Revisiting TOP2B-related phenotypes: Three new cases and literature review

DNA Topoisomerase II beta (TOP2B) acts on DNA topology during transcription and has a critical role in neural development. Heterozygous pathogenic changes in its encoding gene, TOP2B (MIM *126431), has been linked with three overlapping phenotypes characterized by immunodeficiency, acral and urogenital anomalies: Hoffman, BILU and Ablepharon-macrostomia-like syndrome. We herein report on a mother and two sons with distinct TOP2B-phenotype. Two males reported further delineated genital phenotype of males and all reported patients were reviewed for genotypephenotype correlation.
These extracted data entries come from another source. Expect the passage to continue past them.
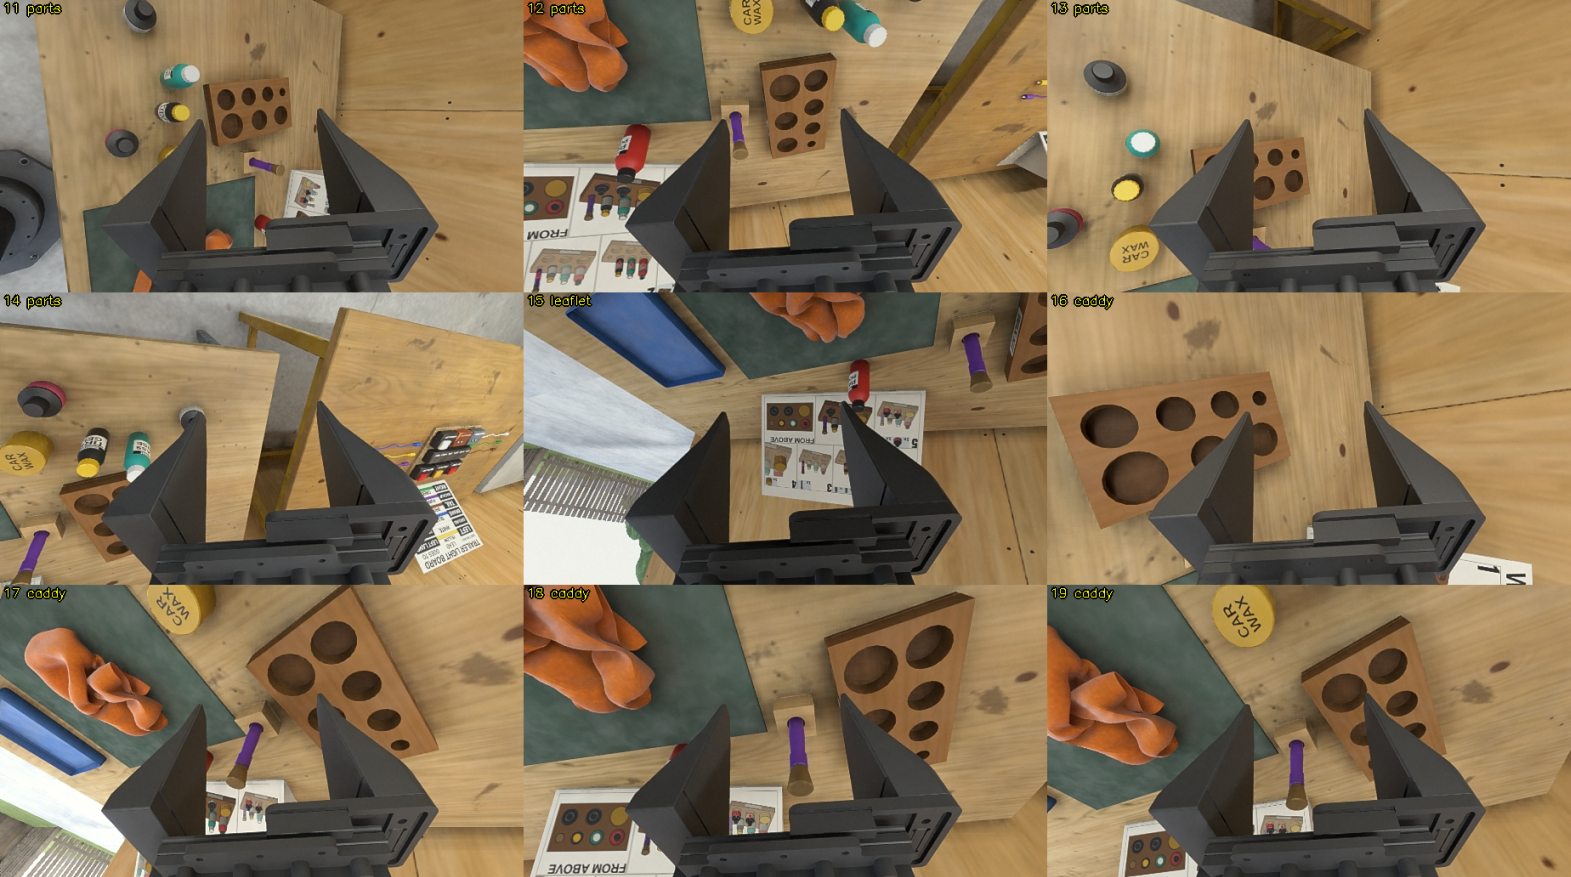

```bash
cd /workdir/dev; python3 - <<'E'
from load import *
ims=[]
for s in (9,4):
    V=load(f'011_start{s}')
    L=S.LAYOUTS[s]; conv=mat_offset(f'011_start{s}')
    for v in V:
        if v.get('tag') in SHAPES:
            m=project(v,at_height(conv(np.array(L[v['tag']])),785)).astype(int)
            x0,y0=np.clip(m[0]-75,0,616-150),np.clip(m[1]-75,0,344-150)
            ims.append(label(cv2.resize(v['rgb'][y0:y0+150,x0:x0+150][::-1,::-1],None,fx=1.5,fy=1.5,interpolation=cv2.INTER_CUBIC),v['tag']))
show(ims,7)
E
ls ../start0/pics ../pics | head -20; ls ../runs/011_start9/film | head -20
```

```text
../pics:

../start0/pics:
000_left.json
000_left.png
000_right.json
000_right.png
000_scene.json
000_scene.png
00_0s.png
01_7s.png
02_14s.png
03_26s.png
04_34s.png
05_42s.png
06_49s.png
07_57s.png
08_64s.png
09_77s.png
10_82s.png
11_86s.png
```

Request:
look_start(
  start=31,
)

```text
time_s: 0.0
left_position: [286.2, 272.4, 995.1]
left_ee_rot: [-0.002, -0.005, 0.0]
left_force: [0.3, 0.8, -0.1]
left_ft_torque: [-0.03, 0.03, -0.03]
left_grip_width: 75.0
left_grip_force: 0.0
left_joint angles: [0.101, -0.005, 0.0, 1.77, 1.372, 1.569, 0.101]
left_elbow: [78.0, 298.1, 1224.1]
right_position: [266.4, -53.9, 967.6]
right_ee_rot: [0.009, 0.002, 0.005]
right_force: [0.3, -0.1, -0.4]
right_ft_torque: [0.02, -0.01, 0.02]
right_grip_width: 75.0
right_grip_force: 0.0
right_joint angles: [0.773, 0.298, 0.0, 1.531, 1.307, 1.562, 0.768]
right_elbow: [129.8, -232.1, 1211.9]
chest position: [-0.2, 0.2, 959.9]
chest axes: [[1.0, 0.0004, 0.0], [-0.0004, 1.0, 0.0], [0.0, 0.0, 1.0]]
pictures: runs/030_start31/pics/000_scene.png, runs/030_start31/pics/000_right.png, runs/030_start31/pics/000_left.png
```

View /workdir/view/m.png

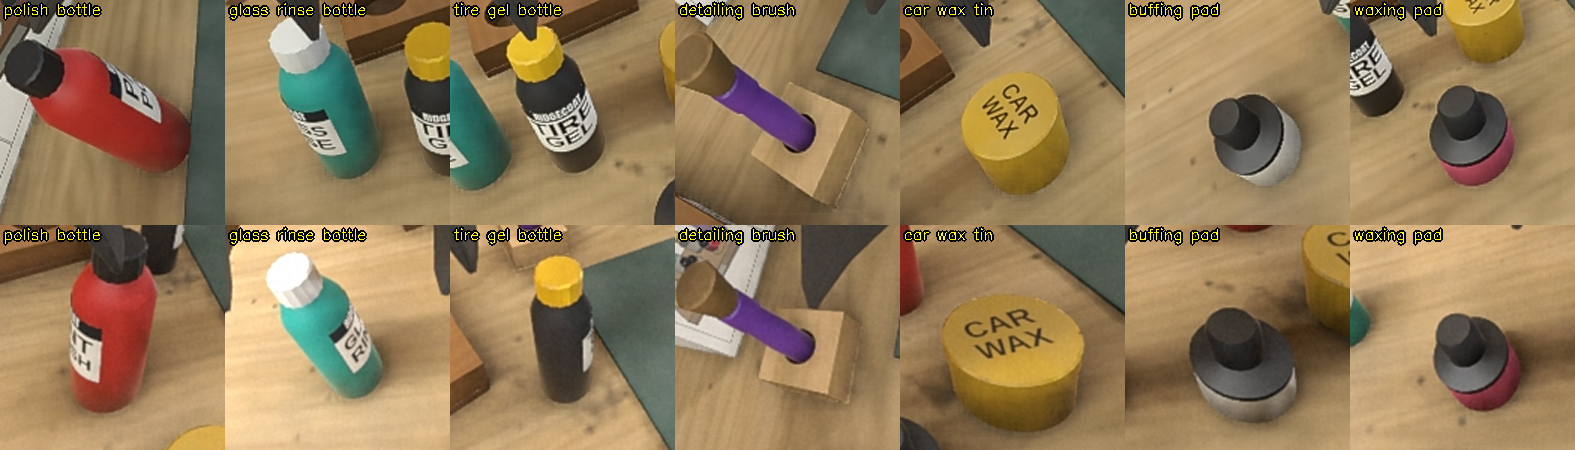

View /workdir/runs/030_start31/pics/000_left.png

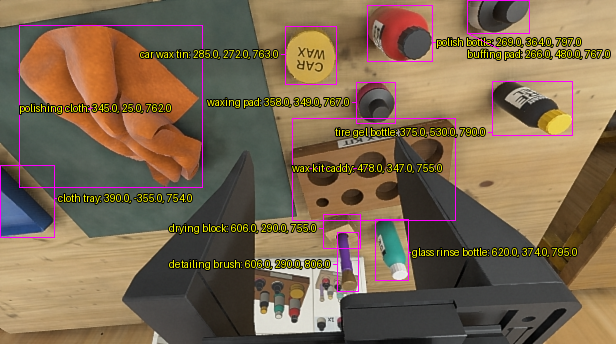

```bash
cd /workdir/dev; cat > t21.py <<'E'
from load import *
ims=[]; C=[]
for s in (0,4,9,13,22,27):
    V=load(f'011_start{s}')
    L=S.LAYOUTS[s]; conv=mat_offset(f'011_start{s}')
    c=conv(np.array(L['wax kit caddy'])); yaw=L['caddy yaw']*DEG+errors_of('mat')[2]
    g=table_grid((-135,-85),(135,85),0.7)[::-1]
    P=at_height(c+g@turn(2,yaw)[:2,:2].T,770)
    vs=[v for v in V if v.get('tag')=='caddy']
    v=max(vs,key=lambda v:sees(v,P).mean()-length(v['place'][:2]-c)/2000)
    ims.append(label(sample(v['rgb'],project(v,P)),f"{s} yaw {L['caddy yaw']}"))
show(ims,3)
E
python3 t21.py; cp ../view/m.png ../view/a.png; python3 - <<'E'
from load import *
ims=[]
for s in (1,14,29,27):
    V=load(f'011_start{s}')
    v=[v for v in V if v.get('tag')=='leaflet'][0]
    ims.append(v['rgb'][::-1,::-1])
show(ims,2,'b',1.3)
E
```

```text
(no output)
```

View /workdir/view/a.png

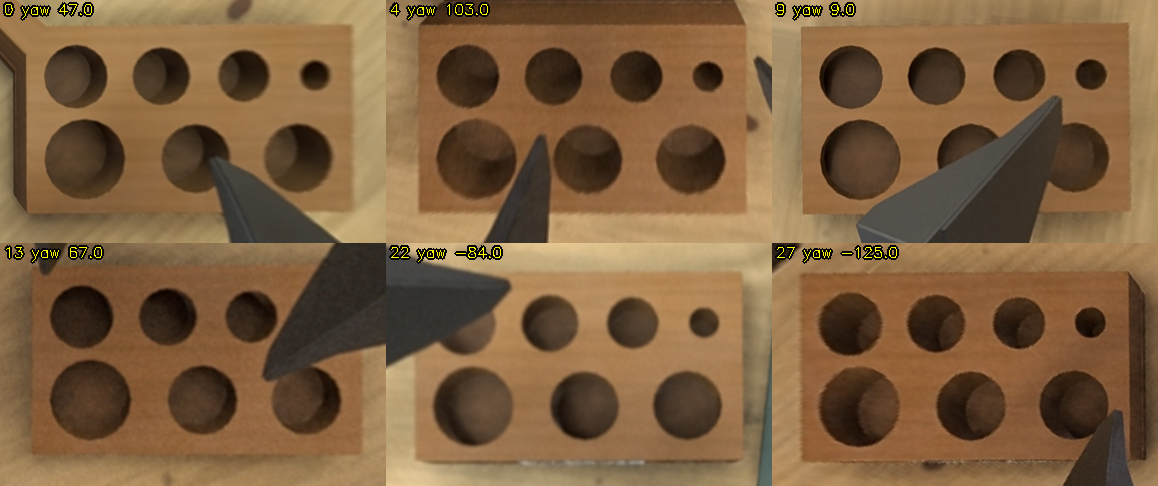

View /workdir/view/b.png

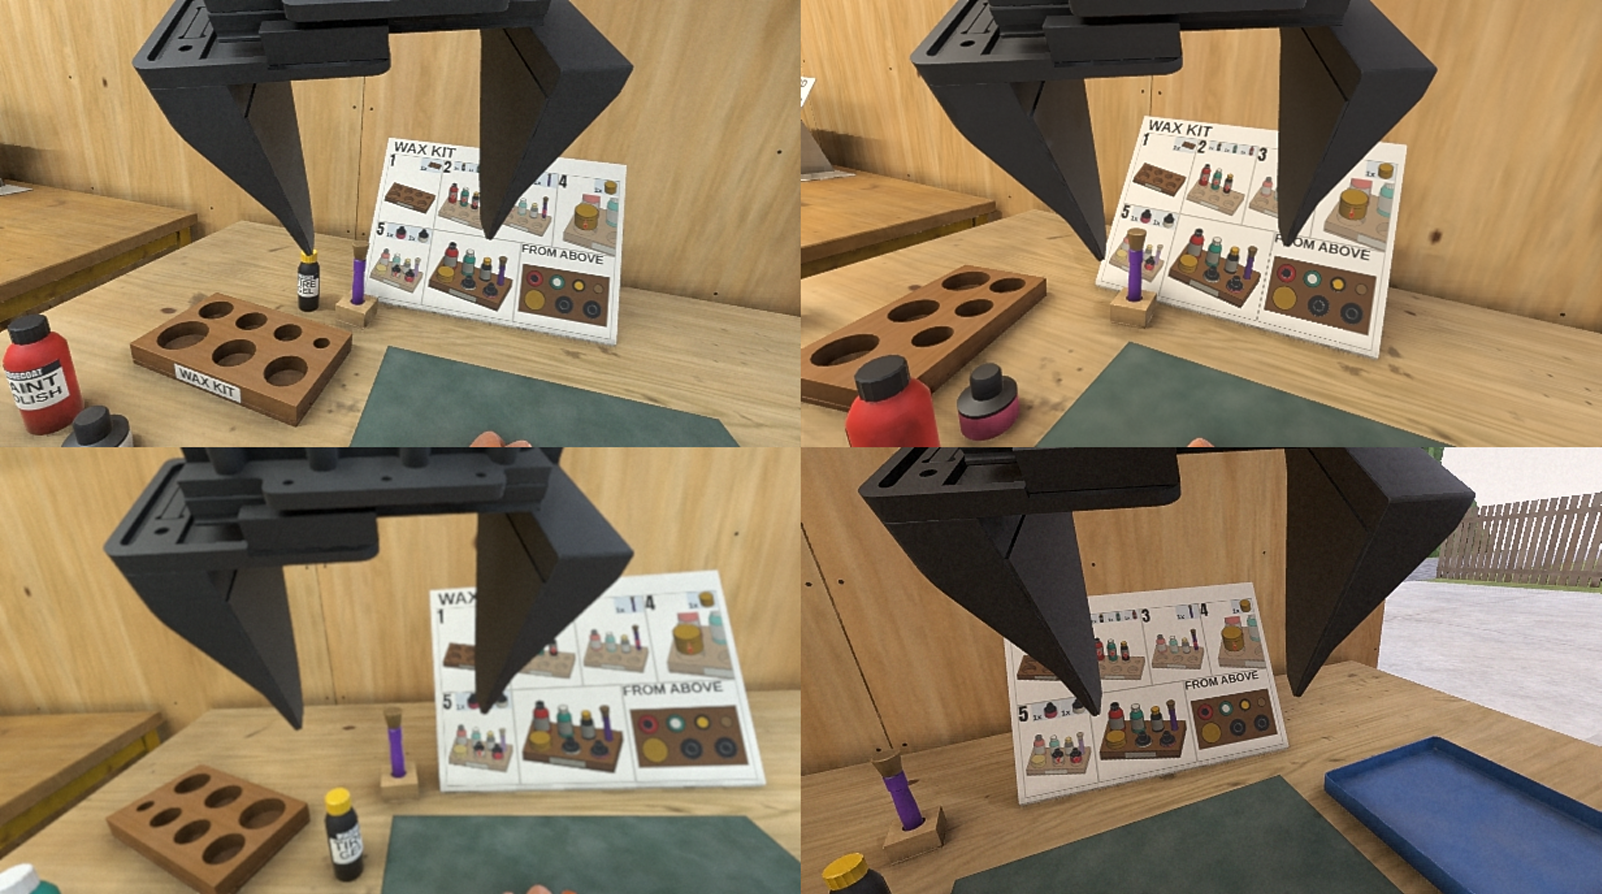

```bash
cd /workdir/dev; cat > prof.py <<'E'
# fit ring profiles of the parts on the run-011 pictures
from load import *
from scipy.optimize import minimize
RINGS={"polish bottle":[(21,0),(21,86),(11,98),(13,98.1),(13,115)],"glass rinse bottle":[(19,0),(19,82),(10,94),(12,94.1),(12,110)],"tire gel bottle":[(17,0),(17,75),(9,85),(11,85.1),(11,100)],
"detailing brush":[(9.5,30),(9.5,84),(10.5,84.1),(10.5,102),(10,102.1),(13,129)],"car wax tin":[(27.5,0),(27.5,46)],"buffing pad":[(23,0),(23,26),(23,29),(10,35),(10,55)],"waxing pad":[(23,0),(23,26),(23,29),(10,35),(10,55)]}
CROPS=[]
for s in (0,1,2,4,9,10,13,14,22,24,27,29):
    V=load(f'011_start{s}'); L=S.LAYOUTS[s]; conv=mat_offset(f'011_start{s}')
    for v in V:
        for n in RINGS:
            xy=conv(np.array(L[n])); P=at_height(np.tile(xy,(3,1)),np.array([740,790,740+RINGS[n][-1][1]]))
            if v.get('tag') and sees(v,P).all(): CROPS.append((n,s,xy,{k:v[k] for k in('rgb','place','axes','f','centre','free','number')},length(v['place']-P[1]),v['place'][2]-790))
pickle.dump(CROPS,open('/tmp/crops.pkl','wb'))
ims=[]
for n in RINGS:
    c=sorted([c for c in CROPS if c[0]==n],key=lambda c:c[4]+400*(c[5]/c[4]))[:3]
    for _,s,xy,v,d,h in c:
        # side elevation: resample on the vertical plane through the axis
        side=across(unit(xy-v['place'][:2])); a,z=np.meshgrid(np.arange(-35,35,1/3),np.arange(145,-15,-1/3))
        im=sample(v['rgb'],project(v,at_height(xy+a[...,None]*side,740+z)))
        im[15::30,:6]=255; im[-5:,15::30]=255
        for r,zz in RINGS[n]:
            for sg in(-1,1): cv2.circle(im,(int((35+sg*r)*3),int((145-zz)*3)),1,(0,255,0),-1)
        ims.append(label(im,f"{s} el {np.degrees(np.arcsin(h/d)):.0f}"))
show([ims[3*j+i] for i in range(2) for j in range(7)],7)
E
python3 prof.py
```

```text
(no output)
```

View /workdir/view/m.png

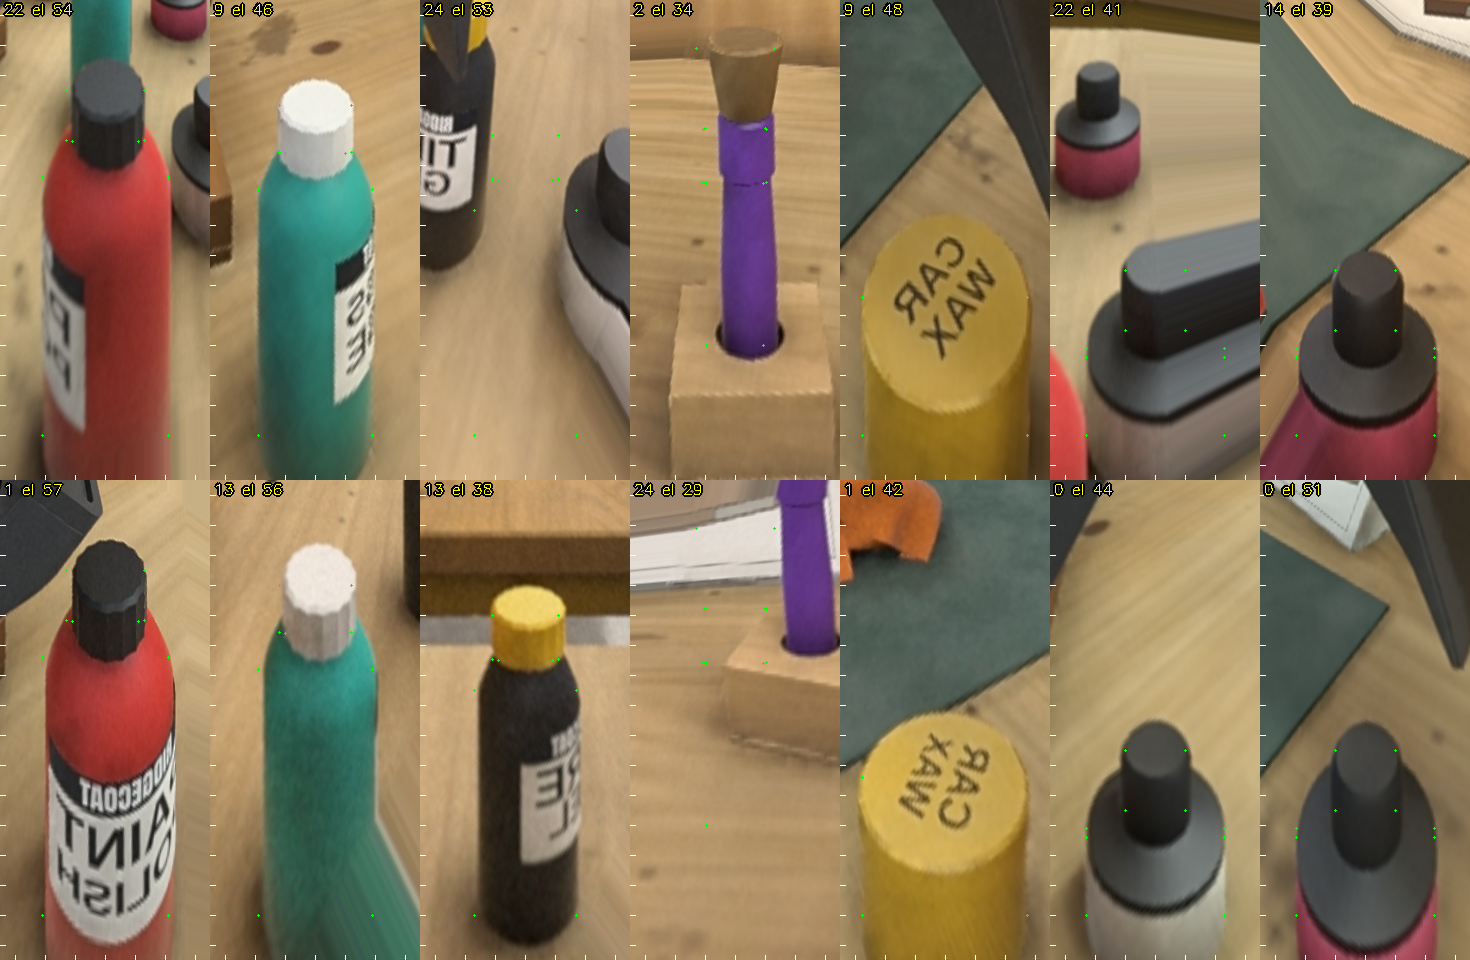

We believe the patients reported herein along with the previously defined 11 represent a phenotypic spectrum from mild-to-severe immunological, acral and urogenital involvement, for which we propose the acronym TOP2B-related Immunodeficiency and Congenital Anomalies Spectrum (TICAS).

Automated summary

DNA Topoisomerase II beta (TOP2B) is involved in DNA topology during transcription and plays a critical role in neural development. Pathogenic changes in the TOP2B gene have been associated with overlapping immunodeficiency, acral, and urogenital anomalies. In this study, we report on a family with distinct TOP2B-associated phenotypes and propose a new acronym, TICAS, to describe the phenotypic spectrum observed in these patients.